Abstract
Uveal melanoma represents the most common primary intraocular malignancy in adults; it may arise in any part of the uveal tract, with choroid and ciliary bodies being the most frequent sites of disease. In the present paper we studied ABCB5 expression levels in patients affected by uveal melanoma, both with and without metastasis, in order to evaluate if ABCB5 is associated with a higher risk of metastatic disease and can be used as a poor prognostic factor in uveal melanoma. The target population consisted of 23 patients affected by uveal melanoma with metastasis and 32 without metastatic disease. A high expression of ABCB5 was seen in patients with metastasis (14/23, 60.9%), compared to that observed in patients without metastasis (13/32, 40.6%). In conclusion, we found that ABCB5 expression levels were correlated with faster metastatic progression and poorer prognosis, indicating their role as a prognostic factor in uveal melanoma.
Highlights
Uveal melanoma (UM) is a rare neoplasm which, despite its rarity, represents the most common primary ocular malignancy in adults; it develops more frequently from melanocytes of the choroid but can arise in other sites, such as ciliary bodies and iris [1]

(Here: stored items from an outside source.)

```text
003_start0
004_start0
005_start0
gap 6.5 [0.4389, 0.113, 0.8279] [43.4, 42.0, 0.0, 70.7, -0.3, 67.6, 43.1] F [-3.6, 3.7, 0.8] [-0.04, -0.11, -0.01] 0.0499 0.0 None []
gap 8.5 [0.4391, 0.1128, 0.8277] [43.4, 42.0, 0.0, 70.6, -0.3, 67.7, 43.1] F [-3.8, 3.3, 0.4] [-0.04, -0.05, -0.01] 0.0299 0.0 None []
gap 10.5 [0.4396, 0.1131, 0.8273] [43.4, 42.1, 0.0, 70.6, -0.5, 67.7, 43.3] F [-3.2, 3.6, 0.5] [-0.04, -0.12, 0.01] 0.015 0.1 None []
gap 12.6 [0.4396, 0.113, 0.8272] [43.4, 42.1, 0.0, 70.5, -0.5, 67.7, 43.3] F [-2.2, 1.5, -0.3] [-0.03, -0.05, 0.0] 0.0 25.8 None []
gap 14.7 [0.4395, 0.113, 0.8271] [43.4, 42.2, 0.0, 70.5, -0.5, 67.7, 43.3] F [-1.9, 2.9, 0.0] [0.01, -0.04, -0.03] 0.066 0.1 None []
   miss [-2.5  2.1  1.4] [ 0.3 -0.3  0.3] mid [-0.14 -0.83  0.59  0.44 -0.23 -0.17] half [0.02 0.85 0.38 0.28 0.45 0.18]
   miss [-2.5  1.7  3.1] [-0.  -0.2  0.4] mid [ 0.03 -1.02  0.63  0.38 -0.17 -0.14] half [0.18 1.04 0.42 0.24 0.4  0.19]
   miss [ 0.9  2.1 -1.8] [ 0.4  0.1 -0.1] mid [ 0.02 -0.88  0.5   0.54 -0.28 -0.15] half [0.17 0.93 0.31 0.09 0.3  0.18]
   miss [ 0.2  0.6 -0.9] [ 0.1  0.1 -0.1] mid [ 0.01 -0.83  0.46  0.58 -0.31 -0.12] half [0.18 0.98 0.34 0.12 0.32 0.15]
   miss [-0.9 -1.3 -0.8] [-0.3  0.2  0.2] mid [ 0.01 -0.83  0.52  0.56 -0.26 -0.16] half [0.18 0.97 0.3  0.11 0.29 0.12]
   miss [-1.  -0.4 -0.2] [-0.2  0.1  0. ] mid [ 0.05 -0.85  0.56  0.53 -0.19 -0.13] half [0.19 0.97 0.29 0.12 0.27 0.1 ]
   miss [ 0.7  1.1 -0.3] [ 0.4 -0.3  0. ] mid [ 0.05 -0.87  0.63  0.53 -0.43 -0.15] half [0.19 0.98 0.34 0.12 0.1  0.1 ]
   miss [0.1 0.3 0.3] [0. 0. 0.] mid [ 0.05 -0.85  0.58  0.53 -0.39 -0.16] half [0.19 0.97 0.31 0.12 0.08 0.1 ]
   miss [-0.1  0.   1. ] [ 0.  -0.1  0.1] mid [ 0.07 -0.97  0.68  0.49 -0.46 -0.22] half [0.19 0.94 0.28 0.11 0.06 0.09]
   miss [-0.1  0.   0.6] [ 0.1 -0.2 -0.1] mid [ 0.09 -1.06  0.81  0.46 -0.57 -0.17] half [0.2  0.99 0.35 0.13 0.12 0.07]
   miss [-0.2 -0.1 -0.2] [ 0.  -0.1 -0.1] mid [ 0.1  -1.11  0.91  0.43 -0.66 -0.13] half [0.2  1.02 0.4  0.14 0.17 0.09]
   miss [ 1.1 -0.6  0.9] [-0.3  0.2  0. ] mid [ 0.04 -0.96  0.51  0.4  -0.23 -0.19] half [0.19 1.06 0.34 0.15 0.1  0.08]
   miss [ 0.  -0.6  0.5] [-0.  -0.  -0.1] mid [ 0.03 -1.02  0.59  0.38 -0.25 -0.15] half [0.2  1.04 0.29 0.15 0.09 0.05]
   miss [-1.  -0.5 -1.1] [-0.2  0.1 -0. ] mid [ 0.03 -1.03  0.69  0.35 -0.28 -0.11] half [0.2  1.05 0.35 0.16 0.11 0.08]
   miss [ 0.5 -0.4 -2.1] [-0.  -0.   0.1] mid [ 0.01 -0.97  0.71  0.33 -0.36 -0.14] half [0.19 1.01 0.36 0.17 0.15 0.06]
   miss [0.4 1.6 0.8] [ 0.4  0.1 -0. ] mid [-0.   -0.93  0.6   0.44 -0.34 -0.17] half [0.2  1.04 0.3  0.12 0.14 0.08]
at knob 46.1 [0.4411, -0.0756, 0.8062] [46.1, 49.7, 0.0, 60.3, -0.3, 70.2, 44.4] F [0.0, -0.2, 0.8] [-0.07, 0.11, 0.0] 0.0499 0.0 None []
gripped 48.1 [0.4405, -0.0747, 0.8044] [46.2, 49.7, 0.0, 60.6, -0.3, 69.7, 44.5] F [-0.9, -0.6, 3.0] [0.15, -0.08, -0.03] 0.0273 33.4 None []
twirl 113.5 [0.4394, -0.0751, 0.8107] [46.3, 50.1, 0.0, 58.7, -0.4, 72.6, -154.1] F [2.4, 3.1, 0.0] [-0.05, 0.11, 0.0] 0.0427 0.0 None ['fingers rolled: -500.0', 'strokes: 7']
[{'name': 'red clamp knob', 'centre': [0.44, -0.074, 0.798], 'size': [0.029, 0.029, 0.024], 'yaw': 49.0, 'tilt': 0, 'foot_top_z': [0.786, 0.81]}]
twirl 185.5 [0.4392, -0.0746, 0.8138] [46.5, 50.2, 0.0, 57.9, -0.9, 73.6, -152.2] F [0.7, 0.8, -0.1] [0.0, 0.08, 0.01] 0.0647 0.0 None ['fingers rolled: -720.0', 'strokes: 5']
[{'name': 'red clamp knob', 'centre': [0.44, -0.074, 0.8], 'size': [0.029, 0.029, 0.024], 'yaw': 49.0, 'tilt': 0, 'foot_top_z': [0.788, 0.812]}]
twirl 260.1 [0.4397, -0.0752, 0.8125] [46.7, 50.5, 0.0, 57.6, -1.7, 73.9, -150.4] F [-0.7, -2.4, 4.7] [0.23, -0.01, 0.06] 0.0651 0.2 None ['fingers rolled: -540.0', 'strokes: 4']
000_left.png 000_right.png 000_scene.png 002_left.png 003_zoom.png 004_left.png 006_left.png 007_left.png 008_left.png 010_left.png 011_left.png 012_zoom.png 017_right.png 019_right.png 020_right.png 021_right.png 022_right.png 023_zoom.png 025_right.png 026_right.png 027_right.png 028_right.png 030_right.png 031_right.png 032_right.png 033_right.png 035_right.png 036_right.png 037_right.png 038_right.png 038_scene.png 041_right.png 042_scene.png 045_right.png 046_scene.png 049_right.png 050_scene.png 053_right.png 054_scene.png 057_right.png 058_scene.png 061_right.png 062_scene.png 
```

We retrospectively investigated ATP-binding cassette sub-family B member 5 (ABCB5) expression in primary uveal melanoma in patients both with non-metastatic and metastatic disease and we evaluated its potential role as a prognostic marker and predictive factor of metastatic potential of the neoplastic cells
15 cases were classified as epithelioid cells, 12 as spindle cells, while 28 cases were diagnosed as mixed type UM with both epithelioid and spindle cells
Summary
Uveal melanoma (UM) is a rare neoplasm which, despite its rarity, represents the most common primary ocular malignancy in adults; it develops more frequently from melanocytes of the choroid but can arise in other sites, such as ciliary bodies and iris [1]. Several risk factors have been proposed in the pathogenesis of UM, including the presence of choroidal nevus, exposure to ultraviolet radiation, clear phototypes, ocular melanocytosis and extraocular conditions such as cutaneous dysplastic nevus syndrome, nevus of Ota and type 1 neurofibromatosis [4]. UM may remain silent and be accidentally detected by routine ophthalmic screening, a retinal detachment, causing visual disturbances like photopsia, is the most common presenting symptom of the disease; intraocular infections, vitreous bleeding and secondary glaucoma are frequent complications characterizing the natural history of the neoplasm [5].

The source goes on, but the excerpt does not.